3. Seller Payment Obligations. Subject to the terms and conditions of this Agreement, if the First Sales Milestone or the Second Sales Milestone (each such term, as defined in the Original Agreement) becomes payable, including upon an applicable anniversary of the Effective Date of the Original Agreement (any such event, a “Seller Payment Condition”, and the date of such event, a “Seller Payment Condition Date”) Seller shall remit payment (each, a “Seller Payment”) to the Original Holders and provide Buyer with a notice confirming that such Seller Payment has been remitted to the Original Holders, all within forty five (45) days of the Seller Payment Condition Date; provided, however, that if an amount becomes payable upon an applicable anniversary of the Effective Date of the Original Agreement, such amount shall be paid on such anniversary date and Seller shall provide Buyer with a notice confirming that such Seller Payment has been remitted to the Original Holders, within fifteen (15) days of the applicable anniversary date.

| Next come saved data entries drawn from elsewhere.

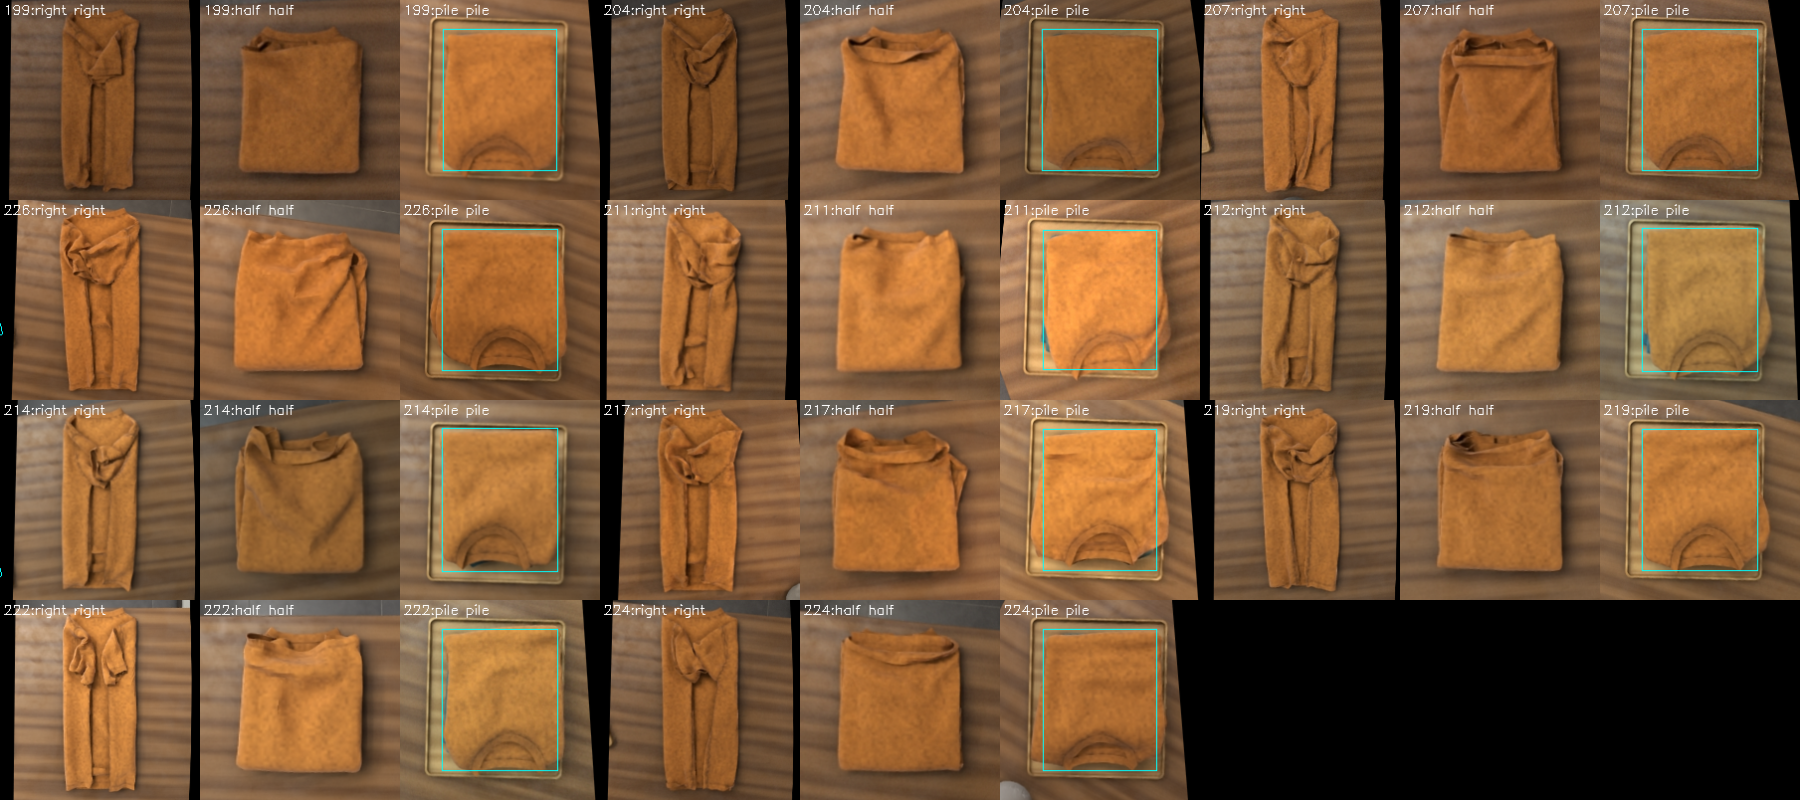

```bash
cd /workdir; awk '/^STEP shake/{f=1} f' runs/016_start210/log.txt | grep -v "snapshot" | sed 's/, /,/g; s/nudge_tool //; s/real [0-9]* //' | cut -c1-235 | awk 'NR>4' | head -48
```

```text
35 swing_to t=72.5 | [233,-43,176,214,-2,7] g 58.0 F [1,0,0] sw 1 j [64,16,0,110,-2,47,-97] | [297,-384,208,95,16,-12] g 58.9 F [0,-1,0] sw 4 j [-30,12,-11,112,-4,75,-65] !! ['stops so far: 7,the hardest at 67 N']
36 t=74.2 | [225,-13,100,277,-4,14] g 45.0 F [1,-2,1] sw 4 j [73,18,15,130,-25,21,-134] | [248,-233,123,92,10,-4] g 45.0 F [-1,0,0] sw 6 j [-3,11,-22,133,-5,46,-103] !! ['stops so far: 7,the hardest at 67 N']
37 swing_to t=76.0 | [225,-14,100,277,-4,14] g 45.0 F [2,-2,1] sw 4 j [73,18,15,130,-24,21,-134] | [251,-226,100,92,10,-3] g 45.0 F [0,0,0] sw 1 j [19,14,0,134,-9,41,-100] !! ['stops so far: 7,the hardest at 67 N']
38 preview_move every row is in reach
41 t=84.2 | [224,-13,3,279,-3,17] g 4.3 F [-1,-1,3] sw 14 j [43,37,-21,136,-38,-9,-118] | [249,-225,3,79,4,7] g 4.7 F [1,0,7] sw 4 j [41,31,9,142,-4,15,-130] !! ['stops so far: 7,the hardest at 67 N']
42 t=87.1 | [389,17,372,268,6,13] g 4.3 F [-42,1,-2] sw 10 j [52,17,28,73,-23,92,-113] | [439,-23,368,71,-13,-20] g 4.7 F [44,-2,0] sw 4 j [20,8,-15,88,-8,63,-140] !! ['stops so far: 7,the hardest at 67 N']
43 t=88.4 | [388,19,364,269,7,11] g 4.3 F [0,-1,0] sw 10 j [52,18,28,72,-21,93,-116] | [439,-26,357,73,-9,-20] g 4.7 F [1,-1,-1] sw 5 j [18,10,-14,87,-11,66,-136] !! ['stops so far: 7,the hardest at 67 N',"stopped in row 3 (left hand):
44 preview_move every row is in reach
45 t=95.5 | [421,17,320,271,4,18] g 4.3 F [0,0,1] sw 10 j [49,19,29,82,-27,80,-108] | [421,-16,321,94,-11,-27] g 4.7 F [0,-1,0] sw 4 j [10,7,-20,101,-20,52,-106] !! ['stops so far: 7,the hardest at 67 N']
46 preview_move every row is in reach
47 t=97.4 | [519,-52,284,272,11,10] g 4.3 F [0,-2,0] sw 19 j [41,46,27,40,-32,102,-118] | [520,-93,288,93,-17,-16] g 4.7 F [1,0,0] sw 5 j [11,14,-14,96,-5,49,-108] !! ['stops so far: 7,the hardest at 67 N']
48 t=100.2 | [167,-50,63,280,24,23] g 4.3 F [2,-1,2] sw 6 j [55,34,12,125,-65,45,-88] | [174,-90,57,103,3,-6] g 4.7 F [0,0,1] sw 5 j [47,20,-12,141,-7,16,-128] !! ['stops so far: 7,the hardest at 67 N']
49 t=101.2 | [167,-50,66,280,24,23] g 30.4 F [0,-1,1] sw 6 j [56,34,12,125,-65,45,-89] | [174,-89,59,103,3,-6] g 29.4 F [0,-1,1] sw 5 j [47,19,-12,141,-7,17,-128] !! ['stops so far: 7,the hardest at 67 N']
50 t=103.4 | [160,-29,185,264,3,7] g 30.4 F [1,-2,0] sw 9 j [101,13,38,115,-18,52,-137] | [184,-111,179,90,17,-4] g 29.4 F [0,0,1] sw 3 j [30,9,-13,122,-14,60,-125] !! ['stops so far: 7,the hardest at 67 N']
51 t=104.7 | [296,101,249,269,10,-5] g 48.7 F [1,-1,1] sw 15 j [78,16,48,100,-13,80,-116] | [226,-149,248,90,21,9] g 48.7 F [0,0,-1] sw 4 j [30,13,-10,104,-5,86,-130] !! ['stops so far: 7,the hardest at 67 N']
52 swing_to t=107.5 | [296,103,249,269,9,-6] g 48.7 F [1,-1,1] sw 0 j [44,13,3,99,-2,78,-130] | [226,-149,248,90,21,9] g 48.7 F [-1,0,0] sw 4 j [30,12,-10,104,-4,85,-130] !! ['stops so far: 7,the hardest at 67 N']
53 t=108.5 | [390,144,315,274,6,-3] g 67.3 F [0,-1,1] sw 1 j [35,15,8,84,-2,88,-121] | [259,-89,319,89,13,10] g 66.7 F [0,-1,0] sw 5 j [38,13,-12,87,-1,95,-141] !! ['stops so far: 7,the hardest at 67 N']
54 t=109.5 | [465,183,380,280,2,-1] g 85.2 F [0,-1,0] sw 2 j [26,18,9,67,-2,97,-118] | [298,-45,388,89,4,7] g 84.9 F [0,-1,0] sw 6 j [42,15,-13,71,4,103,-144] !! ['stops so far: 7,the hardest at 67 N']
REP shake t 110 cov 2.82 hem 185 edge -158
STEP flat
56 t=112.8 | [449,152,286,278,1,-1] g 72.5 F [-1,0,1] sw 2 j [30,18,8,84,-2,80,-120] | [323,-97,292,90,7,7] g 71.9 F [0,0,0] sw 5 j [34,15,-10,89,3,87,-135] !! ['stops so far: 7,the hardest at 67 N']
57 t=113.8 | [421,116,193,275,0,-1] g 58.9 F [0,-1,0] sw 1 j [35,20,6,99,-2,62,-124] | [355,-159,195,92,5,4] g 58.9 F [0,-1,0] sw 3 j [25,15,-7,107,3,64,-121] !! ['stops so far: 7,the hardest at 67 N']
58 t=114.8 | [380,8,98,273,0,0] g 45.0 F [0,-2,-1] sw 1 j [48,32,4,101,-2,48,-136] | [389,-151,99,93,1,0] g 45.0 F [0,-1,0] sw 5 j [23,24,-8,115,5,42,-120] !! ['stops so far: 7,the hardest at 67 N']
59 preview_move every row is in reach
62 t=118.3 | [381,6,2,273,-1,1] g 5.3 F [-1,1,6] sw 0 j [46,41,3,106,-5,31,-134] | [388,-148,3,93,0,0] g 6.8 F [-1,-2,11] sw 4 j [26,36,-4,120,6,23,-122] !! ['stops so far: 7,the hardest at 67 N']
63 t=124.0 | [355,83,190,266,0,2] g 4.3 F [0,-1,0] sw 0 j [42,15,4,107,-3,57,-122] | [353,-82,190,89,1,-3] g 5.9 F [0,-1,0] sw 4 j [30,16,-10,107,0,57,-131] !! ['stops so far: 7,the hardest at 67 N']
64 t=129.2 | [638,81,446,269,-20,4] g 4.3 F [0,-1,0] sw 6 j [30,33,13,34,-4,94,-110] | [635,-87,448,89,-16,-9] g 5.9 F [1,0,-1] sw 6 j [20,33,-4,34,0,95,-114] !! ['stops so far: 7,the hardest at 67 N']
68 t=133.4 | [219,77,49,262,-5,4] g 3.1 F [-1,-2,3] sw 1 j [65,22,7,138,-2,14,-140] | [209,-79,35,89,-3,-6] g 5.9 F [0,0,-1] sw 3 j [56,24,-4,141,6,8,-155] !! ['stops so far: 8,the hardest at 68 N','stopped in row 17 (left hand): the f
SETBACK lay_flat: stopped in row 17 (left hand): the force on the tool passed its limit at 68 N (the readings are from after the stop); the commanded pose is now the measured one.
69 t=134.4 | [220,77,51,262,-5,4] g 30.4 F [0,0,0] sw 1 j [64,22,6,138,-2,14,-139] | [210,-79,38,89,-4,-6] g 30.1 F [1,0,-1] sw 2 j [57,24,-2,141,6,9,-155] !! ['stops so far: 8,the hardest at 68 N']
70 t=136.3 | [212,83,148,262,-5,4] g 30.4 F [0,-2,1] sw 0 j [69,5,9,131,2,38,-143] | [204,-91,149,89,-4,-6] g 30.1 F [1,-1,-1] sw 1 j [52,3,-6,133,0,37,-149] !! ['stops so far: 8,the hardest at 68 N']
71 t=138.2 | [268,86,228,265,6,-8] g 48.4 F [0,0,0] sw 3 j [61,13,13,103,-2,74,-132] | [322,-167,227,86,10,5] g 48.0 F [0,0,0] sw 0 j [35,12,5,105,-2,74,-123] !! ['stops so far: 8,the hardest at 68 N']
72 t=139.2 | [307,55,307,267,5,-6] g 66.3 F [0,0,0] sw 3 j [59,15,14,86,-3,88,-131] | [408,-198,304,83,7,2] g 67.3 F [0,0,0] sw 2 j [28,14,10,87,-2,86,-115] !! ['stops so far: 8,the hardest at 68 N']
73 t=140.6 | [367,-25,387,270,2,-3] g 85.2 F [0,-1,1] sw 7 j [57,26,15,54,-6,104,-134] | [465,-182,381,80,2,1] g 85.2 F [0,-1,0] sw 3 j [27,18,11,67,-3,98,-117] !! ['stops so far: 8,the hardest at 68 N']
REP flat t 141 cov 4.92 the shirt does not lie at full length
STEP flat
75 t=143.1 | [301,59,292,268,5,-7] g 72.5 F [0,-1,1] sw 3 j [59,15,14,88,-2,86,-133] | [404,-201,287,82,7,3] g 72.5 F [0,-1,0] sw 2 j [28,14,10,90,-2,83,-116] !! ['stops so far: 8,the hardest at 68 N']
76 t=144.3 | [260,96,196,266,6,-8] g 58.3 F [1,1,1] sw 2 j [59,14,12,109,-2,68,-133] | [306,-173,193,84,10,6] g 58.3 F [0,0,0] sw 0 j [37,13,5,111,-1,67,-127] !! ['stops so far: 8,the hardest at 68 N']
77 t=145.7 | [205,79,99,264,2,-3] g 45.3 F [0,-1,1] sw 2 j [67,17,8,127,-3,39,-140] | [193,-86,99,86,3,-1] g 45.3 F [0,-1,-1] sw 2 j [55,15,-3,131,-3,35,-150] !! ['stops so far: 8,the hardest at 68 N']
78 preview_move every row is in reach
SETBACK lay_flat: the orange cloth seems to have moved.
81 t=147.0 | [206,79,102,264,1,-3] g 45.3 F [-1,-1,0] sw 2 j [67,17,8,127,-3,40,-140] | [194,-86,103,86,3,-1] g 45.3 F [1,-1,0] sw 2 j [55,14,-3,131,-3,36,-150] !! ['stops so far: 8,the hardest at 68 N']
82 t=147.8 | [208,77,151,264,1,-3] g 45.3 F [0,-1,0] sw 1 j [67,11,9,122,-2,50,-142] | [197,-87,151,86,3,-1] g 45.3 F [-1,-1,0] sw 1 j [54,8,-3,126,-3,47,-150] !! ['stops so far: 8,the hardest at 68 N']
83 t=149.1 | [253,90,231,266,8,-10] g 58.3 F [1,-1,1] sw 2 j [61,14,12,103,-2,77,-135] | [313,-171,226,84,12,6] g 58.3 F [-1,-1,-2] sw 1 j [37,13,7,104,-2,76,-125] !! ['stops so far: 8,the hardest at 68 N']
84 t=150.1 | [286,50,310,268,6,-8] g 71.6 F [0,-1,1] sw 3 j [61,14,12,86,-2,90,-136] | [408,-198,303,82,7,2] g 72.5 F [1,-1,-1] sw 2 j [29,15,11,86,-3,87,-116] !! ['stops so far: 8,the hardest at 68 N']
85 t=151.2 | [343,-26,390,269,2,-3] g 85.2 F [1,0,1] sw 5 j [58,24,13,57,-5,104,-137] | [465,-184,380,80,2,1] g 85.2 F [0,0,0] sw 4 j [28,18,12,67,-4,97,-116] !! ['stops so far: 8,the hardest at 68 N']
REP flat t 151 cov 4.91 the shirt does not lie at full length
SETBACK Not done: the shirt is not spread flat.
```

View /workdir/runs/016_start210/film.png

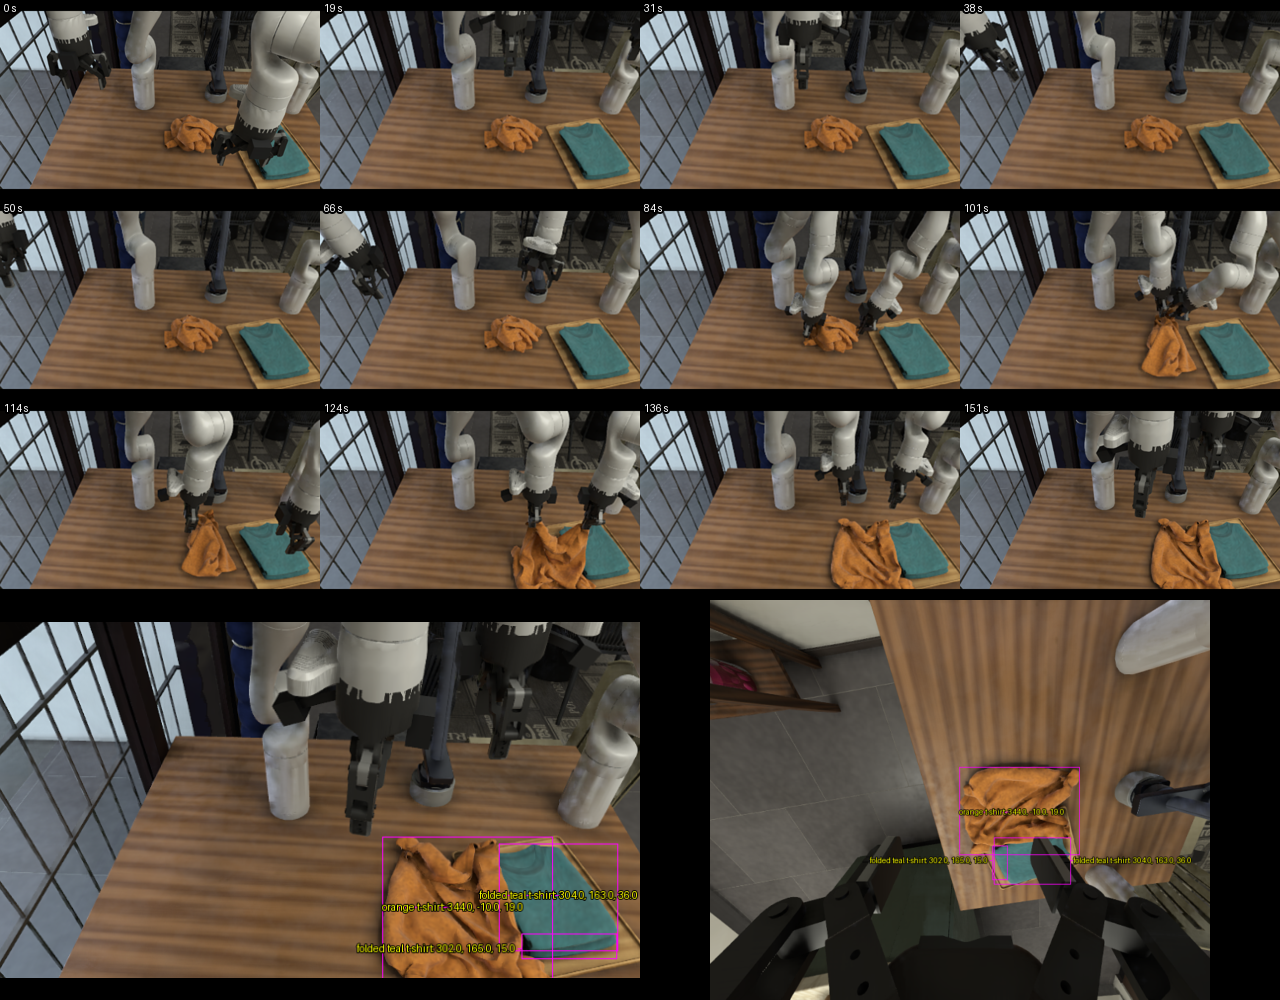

In the event that Seller does not remit a Seller Payment to the Original Holders and confirm that such remittance has been made in accordance with this section, Buyer shall give Seller written notice of such failure (the “Seller Payment Final Notice”). In the event that Seller does not remit a Seller Payment to the Original Holders and confirm that such remittance has been made within fifteen (15) days of the date of the Seller Payment Final Notice, all of Buyer’s then future payment obligations to Seller under this Agreement shall immediately terminate and be no longer enforceable.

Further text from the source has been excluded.